The Difference between Intrusive and Extrusive Igneous Landforms

The rock that we see, except for meteorites that come from space, is formed from magma. This means that the rock is “Igneous”. The magma can be contained within the Earth’s crust and protected from the atmosphere. This is called “Igneous Intrusive”. The magma may have escaped or vented to the surface of the crust and exposed to the atmosphere. This is called “Igneous Extrusive”.

After the magma cools, intrusive magma cools far more slowly. There is less or none of the chemical interaction, venting of gases, and weathering that goes on in the atmosphere. Crystals are allowed to grow, often until they are visible to the naked eye.

Extrusive magma cools far more quickly, gasses vent off quickly, and weathering begins immediately. Crystals are not allowed to grow until they are visible to the naked eye, creating such rocks as volcanic glass and obsidian.

On a huge scale, there are landforms that are either igneous intrusive or igneous extrusive. The land form may have been intrusive, then later exposed as the surface rock and smaller bits were removed by atmospheric weathering or lifted up in a process that is called isostatic uplift.

 Or, the land form may have been extrusive and subject to weathering from the time that the magma was extruded onto the surface. This may have happened before the atmosphere was even created through volcanic eruptions! The atmosphere, once created, has many ways of changing magma and rock from one thing into another.

Igneous Intrusive

The igneous intrusive landforms include “Batholithic” formations. These are huge granitic formations of 100 square kilometers or more, where the magma cooled slowly, forming large crystals, and were exposed through weathering or uplife. The major batholitic formations are the Sierra Nevada Batholith of California, Enchanted Rock Batholith, Texas,  and Mt. Desert Island, Maine.

Stone Mountain, Georgiais called a “stock”. It is like a batholith, but is less than 100 square kilometers.
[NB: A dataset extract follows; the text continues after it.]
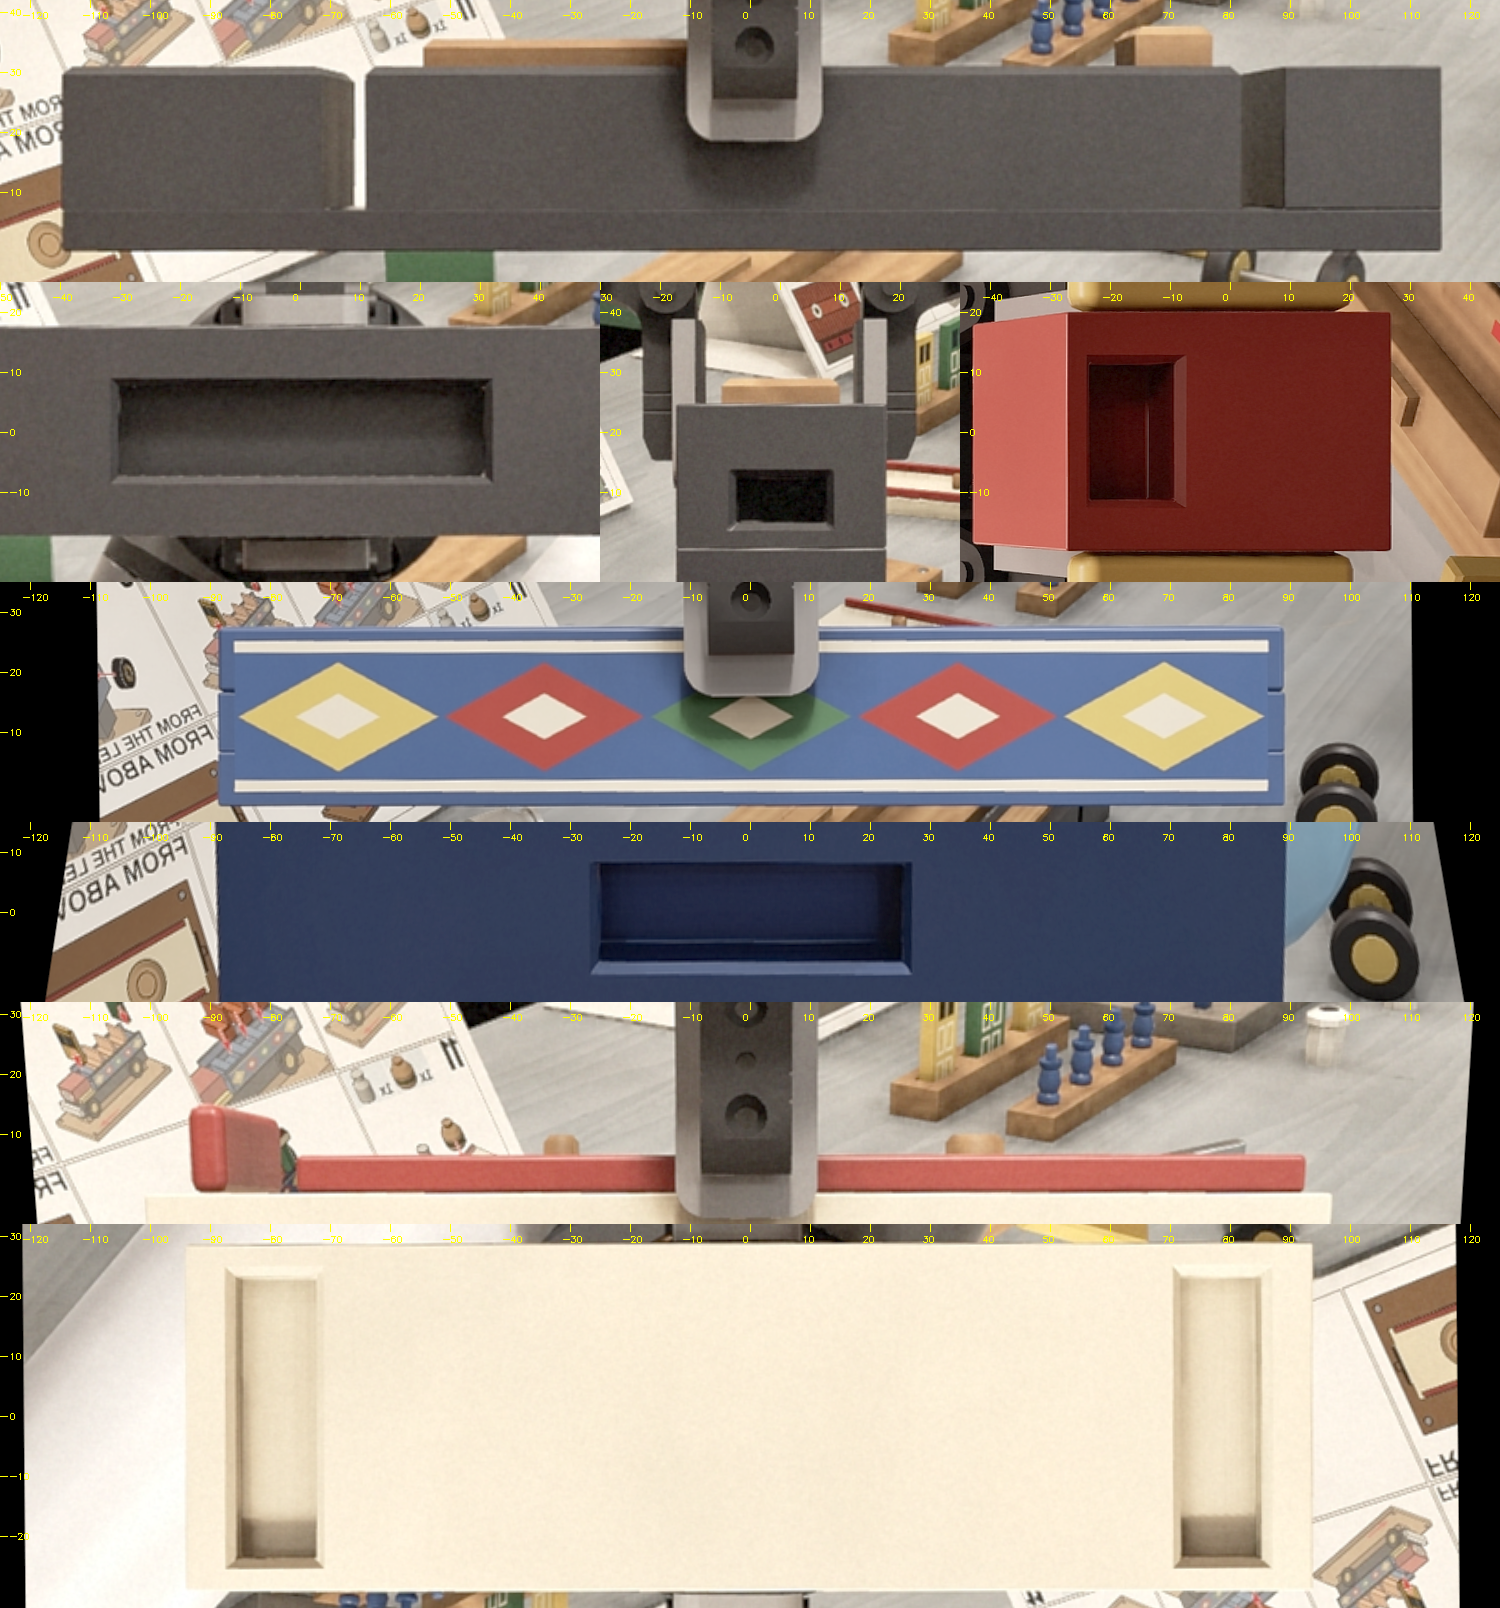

Volcanic necks or throats are crystallized magma that formed in the interior of extinct volcanoes, followed by weathering that removed the rest of the volcano. Devil’s Tower, Wyoming, is an example of a volcanic neck.

There are also Dikes (or fissures), concordant plutons, (all of the above examples are discordant plutons), sills and lacoliths to round out the inventory of igneous intrusive landforms.

Igneous extrusive

Volcanoes are the most obvious igneous extrusive land form. The three main types are shield, cinder cone and composite cone.

Volcanic Depressionsare another type of igneous extrusive land form. These can be in the form of craters that form over a volcanic vent or calderas that are larger craters and basins caused by extreme pyroclastic action from violent eruptions.

Basalt flowsor plateaus are extruded from dikes (or fissures) in floodlike ways. These formations may have cinder cones across the landscape.

Ignimbrite sheets and plateaus happen when two or more violent pyroclastic flows resulted from caldera eruptions. Katmai is an example of an ignibrite sheet at Yellowstone Plateau.

The incredible variety of exposed intrusive and extrusive igneous landforms that are volcanic magma in origin, then weathered  at various times in the atmosphere serve as both permanent and evolving features of the Earth.